The “Shared Secret” Identity Model is Finished

“Who are you?”

It’s an important question in modern society. From establishing your rights to live and work in a certain place to ownership of assets like property, companies and bank balances, most of us are asked to provide evidence of our identity several times a day.

To answer the question, we have developed a “model of identity” which relies on “shared secrets”. And, for historical and practical reasons, those secrets reside on a broad sweep of databases outside of your direct control.

One’s drivers license, credit card number, employee badge, date of birth, social security number, mother’s maiden name, first pet, birth certificate, address, zip code and all the passwords and PINs are secrets that one shares back and forth with governments, employers, financial institutions and retailers. We do this on a regular basis to establish identity to the satisfaction of all the systems with which we must integrate on a daily, weekly, monthly and annual basis. It’s how we own things, pay for things get paid and receive goods and services. It is core to our economic existence.

So, who makes it easy for the “bad guys” to collect our information? We do. To make our lives more efficient and convenient for everyone, we usually don’t bother with actually showing a credit card or a passport or a social security card to a live person (remember “notary publics”). The data is enough. And who keys that data into potentially hacked databases? We do when we buy something online during our lunch break. The payments industry calls it a “card not present” transaction. Add in the critical information that we freely give away to Facebook, Google and others so that they can sell us more things we might want and someone “skilled in the art” can gather enough information with a browser to do some serious identity fraud. Think about how much information one actually has to provide on a pre-approved credit card application.

“Hold on”, you might say. What about having good password discipline and never clicking links in emails and all the other 5, 10, 12 or whatever steps that one reads about online? Well, they help make life a bit more difficult for the “bad guys” but they do nothing to address the core problem of the shared secret model.

The core problem is that the value of one’s identity increases with time while the security of that identity on databases (represented by the shared secrets) decreases with time. The sad fact is that a modern database is most secure at establishment. Its security deteriorates with time and usage.

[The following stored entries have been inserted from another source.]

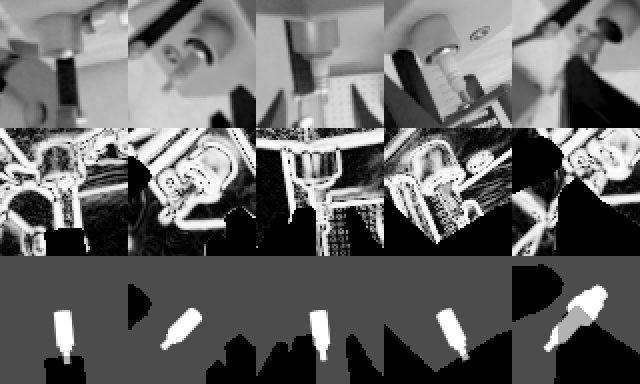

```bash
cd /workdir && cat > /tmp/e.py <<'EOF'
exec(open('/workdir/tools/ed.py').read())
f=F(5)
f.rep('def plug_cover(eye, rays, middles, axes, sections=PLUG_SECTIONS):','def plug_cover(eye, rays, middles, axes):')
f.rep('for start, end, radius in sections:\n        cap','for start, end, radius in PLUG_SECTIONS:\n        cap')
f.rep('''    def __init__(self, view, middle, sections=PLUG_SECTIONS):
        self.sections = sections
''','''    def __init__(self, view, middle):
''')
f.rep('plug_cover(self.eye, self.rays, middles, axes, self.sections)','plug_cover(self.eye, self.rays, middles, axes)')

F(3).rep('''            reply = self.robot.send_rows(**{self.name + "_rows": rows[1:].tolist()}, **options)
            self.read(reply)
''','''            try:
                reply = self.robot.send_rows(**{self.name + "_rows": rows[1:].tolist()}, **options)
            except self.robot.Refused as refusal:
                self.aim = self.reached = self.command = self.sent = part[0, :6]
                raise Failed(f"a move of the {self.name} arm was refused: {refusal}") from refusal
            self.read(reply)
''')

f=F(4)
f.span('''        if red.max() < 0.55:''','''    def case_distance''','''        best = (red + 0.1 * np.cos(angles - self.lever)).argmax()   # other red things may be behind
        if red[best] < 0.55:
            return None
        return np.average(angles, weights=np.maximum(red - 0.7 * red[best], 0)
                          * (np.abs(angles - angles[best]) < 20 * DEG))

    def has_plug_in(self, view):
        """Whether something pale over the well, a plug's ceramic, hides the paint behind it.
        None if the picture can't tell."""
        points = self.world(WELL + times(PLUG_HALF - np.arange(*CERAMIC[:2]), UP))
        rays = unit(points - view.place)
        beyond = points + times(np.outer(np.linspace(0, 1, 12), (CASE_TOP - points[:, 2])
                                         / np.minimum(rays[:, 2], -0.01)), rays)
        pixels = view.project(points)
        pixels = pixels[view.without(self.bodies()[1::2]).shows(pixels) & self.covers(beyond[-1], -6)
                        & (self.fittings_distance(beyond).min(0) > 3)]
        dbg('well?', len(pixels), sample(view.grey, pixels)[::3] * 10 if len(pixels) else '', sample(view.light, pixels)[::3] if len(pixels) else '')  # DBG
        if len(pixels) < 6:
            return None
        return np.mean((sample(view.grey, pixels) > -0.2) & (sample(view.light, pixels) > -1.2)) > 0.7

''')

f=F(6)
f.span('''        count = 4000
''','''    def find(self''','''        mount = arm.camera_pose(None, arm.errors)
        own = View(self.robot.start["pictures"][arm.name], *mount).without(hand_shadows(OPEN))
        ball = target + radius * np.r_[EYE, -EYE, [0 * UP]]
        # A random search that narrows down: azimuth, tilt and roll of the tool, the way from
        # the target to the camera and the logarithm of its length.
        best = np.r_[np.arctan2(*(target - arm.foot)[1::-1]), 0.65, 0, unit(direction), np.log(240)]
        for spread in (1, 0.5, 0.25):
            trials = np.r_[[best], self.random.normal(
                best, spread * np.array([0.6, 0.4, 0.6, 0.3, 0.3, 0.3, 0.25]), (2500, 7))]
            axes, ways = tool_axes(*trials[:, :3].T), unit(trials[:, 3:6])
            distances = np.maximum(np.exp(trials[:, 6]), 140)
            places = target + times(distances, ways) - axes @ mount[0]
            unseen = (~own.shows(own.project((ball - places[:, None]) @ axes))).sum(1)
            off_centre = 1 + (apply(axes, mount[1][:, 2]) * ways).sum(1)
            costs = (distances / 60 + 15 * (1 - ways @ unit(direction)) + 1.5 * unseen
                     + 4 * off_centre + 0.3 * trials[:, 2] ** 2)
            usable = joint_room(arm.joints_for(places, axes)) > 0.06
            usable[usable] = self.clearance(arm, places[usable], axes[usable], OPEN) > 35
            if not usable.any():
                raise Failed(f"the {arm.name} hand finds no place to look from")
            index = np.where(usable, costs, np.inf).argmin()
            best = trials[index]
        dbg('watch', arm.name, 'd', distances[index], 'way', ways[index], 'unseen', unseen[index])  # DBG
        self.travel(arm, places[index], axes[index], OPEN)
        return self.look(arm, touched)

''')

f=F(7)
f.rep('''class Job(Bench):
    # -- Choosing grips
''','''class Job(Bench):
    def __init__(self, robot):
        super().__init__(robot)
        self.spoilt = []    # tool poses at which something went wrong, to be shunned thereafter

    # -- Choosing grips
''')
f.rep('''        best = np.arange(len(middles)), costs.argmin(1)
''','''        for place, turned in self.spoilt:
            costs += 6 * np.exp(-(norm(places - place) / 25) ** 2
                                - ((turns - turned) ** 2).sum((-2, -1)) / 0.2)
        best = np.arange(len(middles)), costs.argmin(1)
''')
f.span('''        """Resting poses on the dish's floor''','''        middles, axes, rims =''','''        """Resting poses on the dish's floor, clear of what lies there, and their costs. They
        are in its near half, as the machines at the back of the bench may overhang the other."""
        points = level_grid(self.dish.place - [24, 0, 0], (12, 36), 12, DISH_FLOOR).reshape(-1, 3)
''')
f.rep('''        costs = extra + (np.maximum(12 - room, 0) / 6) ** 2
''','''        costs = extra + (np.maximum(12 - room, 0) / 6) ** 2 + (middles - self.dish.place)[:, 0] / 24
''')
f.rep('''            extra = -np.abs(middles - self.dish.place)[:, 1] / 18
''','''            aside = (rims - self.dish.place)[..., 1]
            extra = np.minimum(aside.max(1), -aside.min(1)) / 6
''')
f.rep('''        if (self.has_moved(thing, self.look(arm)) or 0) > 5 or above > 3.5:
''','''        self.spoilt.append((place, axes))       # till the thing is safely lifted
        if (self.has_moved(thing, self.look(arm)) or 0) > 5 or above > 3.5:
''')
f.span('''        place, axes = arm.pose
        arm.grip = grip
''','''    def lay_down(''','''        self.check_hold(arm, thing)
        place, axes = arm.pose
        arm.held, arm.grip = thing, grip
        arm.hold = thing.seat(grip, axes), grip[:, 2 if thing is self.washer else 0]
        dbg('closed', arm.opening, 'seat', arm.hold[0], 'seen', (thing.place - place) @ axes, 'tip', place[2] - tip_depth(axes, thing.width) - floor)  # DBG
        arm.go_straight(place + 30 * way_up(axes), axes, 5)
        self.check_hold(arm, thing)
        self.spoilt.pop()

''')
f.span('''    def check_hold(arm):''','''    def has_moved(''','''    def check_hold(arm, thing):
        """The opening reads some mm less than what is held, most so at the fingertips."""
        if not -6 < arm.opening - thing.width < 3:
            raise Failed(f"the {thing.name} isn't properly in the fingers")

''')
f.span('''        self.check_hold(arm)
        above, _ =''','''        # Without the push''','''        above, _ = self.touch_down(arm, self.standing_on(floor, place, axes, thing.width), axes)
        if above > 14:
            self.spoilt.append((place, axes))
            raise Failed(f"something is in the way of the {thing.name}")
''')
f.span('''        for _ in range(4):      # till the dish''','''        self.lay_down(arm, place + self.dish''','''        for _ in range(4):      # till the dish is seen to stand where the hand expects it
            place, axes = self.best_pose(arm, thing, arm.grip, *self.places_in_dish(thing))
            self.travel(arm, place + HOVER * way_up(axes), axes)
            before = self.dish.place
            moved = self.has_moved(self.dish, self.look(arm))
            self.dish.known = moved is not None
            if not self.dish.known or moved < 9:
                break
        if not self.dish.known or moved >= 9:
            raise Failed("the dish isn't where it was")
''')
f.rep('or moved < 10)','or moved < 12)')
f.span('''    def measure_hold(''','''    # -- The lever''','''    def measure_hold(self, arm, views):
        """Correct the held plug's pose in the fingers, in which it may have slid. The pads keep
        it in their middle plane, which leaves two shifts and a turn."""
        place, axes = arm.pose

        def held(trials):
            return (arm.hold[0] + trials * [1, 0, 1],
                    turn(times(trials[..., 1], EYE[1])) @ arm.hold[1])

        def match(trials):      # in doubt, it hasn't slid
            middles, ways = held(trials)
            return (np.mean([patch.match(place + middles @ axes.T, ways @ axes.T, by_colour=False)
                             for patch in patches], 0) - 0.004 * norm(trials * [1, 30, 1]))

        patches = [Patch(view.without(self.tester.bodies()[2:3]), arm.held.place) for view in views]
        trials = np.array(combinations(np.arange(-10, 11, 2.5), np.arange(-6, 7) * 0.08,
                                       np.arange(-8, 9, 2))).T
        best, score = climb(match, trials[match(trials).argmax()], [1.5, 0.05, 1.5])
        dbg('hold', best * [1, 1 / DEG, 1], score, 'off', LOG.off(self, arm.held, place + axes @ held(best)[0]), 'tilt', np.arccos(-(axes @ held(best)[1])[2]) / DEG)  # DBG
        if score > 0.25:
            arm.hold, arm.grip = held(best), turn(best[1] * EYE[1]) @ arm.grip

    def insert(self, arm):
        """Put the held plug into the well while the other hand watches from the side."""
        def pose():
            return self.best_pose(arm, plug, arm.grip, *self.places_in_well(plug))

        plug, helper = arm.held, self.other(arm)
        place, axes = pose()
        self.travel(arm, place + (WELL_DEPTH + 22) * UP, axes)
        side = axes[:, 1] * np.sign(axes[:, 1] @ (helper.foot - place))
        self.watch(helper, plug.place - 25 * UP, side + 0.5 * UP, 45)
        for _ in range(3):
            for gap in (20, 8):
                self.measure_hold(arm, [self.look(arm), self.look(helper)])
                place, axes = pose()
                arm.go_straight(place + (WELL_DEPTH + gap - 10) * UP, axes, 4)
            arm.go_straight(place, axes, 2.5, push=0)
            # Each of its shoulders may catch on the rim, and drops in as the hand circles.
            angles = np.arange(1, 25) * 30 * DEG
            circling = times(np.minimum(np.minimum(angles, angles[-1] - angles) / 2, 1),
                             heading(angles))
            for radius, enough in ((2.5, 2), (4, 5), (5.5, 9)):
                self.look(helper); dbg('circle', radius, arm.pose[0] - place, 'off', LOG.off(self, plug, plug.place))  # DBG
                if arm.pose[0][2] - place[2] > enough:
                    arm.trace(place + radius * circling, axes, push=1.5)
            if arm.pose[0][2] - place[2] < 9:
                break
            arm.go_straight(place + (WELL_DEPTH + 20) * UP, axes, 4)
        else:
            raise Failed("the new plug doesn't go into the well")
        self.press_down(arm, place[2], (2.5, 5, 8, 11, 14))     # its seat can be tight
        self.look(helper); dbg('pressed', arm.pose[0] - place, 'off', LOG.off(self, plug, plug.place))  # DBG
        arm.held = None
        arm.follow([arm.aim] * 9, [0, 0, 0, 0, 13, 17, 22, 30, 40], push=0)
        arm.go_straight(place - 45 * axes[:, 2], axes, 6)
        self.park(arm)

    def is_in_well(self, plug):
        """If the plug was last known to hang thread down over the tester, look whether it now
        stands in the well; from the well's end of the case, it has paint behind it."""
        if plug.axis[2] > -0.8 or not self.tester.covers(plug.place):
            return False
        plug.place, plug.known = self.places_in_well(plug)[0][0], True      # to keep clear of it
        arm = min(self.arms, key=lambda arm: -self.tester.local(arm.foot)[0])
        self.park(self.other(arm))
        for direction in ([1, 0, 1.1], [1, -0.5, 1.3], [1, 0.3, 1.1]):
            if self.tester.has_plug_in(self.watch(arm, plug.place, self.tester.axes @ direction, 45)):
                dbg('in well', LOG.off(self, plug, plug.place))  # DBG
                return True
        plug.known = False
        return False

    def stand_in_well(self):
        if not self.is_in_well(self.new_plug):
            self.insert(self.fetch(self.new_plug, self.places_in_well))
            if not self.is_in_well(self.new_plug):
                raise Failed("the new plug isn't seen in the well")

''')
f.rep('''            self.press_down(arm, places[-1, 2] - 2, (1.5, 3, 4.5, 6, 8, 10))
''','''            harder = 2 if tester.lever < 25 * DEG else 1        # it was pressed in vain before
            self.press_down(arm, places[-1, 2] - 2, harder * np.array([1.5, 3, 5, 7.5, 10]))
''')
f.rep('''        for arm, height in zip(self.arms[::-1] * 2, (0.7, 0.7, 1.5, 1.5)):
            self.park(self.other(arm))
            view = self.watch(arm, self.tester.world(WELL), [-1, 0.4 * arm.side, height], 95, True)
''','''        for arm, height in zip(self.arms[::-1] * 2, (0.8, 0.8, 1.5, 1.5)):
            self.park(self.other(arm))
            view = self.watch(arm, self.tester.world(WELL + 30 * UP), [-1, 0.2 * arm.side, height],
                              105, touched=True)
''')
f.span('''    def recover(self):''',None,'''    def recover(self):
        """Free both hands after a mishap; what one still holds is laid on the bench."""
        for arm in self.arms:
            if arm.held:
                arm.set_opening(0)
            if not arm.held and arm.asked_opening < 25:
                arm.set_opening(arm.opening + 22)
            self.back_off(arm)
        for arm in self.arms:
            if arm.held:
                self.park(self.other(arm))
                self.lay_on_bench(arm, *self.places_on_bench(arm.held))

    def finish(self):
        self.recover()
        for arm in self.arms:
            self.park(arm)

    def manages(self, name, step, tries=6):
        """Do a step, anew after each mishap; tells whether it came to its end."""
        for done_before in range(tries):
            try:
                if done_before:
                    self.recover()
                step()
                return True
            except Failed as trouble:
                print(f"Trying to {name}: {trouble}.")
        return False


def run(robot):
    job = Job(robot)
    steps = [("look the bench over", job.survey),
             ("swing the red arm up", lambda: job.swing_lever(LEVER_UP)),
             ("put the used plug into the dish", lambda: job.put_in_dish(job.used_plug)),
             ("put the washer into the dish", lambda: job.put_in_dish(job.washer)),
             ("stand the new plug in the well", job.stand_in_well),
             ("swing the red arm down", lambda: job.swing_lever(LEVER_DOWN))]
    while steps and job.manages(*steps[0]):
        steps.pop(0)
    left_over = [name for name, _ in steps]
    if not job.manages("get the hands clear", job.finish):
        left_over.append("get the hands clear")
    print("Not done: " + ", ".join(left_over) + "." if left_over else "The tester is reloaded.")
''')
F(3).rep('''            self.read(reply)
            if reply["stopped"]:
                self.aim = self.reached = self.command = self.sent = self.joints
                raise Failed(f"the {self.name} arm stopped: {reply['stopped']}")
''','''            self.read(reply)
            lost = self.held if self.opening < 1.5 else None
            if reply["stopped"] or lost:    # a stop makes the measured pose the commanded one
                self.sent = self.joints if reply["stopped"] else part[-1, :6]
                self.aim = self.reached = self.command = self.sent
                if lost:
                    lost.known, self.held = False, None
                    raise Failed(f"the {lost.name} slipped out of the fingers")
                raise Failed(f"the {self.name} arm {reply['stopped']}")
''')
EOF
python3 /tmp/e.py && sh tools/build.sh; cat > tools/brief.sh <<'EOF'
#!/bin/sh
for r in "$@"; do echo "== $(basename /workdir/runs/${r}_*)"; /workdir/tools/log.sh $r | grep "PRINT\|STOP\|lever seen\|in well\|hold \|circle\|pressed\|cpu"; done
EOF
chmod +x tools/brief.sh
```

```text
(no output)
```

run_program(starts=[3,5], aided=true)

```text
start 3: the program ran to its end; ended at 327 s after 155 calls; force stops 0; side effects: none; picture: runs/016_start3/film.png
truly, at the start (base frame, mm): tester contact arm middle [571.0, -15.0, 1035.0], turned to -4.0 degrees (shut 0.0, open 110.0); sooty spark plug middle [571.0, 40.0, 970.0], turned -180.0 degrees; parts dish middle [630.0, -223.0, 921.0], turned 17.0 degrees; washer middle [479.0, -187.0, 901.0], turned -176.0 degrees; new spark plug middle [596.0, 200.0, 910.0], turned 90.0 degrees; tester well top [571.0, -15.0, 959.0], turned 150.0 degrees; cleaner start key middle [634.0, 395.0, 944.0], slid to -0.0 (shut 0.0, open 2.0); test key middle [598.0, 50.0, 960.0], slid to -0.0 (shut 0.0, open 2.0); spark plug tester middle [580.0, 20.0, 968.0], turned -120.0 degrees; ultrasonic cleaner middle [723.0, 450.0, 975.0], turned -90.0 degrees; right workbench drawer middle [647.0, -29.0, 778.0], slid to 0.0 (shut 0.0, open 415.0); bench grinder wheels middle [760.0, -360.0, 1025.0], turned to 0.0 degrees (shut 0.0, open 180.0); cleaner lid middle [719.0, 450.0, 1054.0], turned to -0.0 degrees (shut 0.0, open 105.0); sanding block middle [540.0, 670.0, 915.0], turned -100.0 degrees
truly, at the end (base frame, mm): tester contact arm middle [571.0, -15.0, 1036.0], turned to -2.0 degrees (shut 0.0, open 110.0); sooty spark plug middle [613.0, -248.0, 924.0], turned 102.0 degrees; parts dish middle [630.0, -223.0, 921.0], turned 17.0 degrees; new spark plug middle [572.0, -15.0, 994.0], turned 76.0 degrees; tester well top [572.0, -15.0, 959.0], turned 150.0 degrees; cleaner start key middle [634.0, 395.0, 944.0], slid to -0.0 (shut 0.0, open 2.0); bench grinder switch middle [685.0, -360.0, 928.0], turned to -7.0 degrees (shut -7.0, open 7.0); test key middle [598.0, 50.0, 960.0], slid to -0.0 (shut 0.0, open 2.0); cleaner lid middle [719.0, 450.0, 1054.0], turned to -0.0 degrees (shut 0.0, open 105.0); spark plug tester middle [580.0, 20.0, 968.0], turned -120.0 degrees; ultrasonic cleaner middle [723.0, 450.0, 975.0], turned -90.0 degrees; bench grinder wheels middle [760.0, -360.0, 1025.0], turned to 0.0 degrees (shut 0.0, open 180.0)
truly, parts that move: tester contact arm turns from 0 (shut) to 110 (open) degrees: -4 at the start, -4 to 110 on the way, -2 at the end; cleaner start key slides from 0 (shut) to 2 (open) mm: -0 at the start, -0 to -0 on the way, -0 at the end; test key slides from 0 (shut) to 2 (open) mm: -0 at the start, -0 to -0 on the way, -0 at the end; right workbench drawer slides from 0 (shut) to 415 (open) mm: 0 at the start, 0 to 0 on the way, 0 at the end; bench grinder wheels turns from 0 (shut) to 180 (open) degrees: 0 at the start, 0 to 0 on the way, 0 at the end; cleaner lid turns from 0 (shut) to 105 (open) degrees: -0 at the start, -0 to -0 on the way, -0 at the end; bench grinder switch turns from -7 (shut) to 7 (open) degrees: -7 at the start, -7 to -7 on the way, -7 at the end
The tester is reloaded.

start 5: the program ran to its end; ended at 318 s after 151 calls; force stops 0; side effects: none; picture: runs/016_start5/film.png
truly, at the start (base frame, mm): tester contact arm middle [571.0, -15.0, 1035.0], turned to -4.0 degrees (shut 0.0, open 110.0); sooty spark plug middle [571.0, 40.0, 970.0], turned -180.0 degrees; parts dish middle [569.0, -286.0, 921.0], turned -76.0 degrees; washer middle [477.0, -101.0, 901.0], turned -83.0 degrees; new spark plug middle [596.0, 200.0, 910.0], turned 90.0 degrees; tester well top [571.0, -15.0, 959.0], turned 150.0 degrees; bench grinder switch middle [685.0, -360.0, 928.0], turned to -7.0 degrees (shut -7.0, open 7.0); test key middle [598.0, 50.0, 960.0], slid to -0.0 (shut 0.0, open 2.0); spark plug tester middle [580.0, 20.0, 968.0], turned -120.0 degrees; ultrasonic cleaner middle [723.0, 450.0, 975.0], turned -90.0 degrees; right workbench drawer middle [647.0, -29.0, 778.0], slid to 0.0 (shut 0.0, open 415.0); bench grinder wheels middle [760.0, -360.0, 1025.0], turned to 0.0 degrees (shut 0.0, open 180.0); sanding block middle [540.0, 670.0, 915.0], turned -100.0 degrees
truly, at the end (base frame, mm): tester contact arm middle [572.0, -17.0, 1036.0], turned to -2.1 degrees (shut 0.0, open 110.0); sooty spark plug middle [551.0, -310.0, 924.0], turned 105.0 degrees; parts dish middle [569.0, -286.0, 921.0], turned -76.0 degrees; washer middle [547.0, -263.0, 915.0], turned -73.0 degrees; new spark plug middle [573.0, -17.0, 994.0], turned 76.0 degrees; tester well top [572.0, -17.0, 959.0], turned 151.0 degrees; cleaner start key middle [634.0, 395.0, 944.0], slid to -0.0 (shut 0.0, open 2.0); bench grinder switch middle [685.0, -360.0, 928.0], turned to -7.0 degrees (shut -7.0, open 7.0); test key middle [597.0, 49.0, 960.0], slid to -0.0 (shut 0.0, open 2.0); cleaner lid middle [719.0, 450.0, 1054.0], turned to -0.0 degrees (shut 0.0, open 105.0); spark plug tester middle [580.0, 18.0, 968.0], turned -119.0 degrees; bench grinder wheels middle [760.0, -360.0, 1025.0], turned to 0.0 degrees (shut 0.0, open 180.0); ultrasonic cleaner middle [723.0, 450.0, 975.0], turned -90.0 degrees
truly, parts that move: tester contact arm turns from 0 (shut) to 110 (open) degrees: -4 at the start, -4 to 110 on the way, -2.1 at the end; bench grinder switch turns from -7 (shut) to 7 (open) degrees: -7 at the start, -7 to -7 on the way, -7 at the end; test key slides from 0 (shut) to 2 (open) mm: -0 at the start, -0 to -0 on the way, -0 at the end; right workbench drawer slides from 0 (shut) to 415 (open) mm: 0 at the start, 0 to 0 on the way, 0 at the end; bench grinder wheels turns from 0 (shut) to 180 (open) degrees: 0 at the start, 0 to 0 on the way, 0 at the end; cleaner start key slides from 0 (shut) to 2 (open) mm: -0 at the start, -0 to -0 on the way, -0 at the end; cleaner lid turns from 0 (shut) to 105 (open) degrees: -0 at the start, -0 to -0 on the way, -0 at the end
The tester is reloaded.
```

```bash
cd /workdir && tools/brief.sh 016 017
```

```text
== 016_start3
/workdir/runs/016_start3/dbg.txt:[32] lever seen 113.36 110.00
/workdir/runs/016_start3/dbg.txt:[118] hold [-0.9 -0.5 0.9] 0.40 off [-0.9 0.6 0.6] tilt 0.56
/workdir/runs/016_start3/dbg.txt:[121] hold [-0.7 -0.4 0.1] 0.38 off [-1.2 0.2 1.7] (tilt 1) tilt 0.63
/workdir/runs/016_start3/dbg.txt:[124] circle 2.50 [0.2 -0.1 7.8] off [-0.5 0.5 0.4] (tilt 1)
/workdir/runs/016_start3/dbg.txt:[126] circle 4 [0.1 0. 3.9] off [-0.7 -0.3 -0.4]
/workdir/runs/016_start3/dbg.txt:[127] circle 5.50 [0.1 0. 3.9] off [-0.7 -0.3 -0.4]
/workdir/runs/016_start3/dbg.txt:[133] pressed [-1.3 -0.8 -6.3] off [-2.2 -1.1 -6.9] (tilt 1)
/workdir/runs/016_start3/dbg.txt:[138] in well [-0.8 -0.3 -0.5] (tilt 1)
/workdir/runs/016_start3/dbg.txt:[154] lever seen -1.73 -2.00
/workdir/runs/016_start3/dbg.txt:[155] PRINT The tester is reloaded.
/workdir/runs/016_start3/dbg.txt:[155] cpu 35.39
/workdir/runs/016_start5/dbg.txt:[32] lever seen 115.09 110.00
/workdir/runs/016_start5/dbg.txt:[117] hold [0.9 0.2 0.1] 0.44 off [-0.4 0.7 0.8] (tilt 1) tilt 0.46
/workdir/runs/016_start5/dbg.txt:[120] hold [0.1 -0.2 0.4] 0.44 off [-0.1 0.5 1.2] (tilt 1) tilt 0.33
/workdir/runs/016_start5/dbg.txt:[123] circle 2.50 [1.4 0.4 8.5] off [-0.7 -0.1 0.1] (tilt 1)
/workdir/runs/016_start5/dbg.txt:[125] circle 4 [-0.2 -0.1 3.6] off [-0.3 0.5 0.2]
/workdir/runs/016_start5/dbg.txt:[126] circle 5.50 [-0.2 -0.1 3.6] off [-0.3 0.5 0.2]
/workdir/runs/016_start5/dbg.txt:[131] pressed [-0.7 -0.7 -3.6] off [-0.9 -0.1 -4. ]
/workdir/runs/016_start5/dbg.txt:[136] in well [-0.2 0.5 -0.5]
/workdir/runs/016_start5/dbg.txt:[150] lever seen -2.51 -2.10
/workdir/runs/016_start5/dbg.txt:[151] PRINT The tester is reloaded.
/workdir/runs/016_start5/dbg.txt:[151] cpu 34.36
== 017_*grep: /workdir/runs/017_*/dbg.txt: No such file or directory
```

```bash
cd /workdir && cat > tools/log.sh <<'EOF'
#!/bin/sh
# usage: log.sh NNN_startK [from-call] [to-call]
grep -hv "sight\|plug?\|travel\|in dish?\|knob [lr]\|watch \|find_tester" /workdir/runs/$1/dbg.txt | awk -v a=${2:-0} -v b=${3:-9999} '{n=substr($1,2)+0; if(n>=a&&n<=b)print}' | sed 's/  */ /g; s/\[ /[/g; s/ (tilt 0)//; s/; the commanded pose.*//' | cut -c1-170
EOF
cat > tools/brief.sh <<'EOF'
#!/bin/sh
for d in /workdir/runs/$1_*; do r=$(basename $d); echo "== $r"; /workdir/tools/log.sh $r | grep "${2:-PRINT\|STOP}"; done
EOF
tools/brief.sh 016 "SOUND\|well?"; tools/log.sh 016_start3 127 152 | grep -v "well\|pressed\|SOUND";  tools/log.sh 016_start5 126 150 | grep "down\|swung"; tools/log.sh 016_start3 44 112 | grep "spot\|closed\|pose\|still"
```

To demonstrate, let’s pick two points in our digital lives: age 15 and age 55.

At age 15, most of us are not worth much. We might have some pocket money from a summer job and some cool gadgets. But no matter how we are presented to a credit provider online, we are just not worth much to anyone beyond our friends and family. At the same time, our “shared secrets” are few and have not been in circulation for long. We might have a passport and certainly our social security number has been lodged with several schools, insurance companies and doctor’s offices. Ditto mother’s maiden name. But we have yet to share our details over to the DMV to get a learner’s permit (usually requiring a birth certificate, social security number, address and some sign off from an identified parent or guardian). At age 15, we are pretty secure against the identity thieves. Not only will it be difficult to ferret out the few secrets we have shared with the institutions in our lives but there’s just not much value in pretending to be a 15 year old.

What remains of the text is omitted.